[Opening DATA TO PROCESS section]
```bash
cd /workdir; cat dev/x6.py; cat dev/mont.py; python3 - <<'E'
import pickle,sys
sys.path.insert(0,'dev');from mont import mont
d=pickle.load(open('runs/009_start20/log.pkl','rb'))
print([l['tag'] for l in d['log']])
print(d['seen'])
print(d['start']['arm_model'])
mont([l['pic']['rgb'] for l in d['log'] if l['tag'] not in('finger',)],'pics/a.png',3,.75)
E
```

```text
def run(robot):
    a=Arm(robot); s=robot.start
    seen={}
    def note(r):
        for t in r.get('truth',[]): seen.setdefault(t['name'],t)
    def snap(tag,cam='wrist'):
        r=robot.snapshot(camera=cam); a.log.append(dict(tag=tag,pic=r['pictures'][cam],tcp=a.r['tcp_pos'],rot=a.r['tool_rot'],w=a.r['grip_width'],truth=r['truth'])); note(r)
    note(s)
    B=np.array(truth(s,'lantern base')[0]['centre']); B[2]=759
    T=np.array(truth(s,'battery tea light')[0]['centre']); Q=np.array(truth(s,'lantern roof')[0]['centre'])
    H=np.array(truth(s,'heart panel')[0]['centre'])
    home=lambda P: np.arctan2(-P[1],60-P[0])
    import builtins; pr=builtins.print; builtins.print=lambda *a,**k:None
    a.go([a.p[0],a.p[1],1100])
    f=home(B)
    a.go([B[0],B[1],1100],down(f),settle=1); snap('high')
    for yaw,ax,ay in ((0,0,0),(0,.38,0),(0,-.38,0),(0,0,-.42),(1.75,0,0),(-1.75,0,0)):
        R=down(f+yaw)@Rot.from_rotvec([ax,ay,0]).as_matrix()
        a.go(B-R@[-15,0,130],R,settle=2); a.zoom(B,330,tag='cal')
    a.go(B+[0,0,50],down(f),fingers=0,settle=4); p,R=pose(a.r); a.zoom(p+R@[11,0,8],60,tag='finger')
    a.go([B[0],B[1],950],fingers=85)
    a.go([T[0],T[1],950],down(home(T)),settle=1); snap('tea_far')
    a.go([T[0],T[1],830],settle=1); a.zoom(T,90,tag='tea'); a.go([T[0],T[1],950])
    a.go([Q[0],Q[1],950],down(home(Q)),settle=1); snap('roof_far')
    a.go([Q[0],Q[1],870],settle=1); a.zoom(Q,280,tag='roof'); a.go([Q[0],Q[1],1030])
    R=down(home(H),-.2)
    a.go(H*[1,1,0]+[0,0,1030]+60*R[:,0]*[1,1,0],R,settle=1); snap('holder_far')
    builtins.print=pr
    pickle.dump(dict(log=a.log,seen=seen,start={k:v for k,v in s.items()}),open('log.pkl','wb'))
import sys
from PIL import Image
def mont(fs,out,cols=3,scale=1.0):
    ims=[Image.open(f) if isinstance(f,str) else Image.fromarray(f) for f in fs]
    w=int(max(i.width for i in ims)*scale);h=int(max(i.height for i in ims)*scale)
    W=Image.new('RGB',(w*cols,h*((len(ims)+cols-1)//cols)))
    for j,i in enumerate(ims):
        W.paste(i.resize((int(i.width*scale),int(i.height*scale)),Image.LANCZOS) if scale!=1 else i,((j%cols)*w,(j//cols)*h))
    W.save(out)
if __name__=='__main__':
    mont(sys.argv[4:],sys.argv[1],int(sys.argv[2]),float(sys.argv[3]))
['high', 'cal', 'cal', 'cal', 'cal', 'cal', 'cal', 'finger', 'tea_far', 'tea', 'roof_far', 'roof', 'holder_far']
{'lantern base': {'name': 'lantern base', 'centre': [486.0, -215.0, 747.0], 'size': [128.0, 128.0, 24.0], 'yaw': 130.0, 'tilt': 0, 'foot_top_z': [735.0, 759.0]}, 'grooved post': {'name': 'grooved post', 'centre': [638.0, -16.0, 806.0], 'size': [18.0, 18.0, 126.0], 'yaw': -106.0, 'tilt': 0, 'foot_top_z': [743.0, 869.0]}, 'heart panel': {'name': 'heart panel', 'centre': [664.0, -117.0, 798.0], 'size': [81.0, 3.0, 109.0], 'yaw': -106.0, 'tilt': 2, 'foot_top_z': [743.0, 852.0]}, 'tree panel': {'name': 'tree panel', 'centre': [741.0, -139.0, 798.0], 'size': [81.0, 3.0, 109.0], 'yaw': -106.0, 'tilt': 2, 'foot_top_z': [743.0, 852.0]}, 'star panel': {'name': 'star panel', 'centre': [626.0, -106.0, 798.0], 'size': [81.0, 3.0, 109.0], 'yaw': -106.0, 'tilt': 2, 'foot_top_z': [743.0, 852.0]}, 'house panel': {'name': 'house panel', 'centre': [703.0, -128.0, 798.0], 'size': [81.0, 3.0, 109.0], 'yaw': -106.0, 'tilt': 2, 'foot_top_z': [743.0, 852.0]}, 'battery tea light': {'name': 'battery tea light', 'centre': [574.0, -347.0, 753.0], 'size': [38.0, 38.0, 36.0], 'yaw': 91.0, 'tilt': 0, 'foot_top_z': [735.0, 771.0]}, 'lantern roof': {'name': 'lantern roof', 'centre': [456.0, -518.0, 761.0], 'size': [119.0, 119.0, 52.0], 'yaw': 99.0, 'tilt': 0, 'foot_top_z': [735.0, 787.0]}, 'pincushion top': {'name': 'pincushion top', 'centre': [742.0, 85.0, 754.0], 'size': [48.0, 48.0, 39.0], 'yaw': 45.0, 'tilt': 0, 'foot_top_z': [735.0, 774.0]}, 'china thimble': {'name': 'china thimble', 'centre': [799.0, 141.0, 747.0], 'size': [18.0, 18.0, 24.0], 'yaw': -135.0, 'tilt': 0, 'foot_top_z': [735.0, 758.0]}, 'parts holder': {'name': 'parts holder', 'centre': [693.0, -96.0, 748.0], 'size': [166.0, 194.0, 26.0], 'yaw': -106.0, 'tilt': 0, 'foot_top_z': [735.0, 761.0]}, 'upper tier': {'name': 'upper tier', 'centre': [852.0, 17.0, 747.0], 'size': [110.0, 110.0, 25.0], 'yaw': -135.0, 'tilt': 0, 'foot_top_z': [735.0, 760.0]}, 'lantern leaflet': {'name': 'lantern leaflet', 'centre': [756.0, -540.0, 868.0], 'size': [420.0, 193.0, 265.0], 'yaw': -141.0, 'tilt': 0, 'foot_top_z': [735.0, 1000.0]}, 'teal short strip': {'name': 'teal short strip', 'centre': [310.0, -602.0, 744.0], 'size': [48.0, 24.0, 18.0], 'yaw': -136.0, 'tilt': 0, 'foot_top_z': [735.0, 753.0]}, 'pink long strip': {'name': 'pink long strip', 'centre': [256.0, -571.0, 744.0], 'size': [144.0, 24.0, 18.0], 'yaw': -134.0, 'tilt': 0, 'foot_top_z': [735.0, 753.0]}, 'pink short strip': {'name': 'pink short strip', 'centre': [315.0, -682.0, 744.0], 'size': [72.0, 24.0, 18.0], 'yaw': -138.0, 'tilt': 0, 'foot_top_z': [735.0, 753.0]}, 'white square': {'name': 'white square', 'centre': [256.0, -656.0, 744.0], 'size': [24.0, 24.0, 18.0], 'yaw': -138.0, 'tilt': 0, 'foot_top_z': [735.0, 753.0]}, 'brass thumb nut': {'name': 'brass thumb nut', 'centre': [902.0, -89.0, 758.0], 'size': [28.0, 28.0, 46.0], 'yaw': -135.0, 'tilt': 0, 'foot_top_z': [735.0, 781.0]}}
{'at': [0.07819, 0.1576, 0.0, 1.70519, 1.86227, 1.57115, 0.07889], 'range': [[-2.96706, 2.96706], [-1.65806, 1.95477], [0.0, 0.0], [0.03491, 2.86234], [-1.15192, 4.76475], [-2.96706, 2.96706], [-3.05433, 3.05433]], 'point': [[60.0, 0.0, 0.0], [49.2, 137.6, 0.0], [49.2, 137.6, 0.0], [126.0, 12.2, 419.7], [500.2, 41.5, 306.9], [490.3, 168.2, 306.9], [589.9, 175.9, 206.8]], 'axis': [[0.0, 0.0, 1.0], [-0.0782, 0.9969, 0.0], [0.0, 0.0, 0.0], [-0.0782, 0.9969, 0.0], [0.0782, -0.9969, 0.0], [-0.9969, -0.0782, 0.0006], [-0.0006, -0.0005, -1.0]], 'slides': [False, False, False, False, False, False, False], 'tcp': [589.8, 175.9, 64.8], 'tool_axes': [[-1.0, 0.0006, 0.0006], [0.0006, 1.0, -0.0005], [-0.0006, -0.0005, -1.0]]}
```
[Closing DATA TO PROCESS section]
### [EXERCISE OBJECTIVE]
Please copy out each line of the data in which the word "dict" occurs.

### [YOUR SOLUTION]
        r=robot.snapshot(camera=cam); a.log.append(dict(tag=tag,pic=r['pictures'][cam],tcp=a.r['tcp_pos'],rot=a.r['tool_rot'],w=a.r['grip_width'],truth=r['truth'])); note(r)
    pickle.dump(dict(log=a.log,seen=seen,start={k:v for k,v in s.items()}),open('log.pkl','wb'))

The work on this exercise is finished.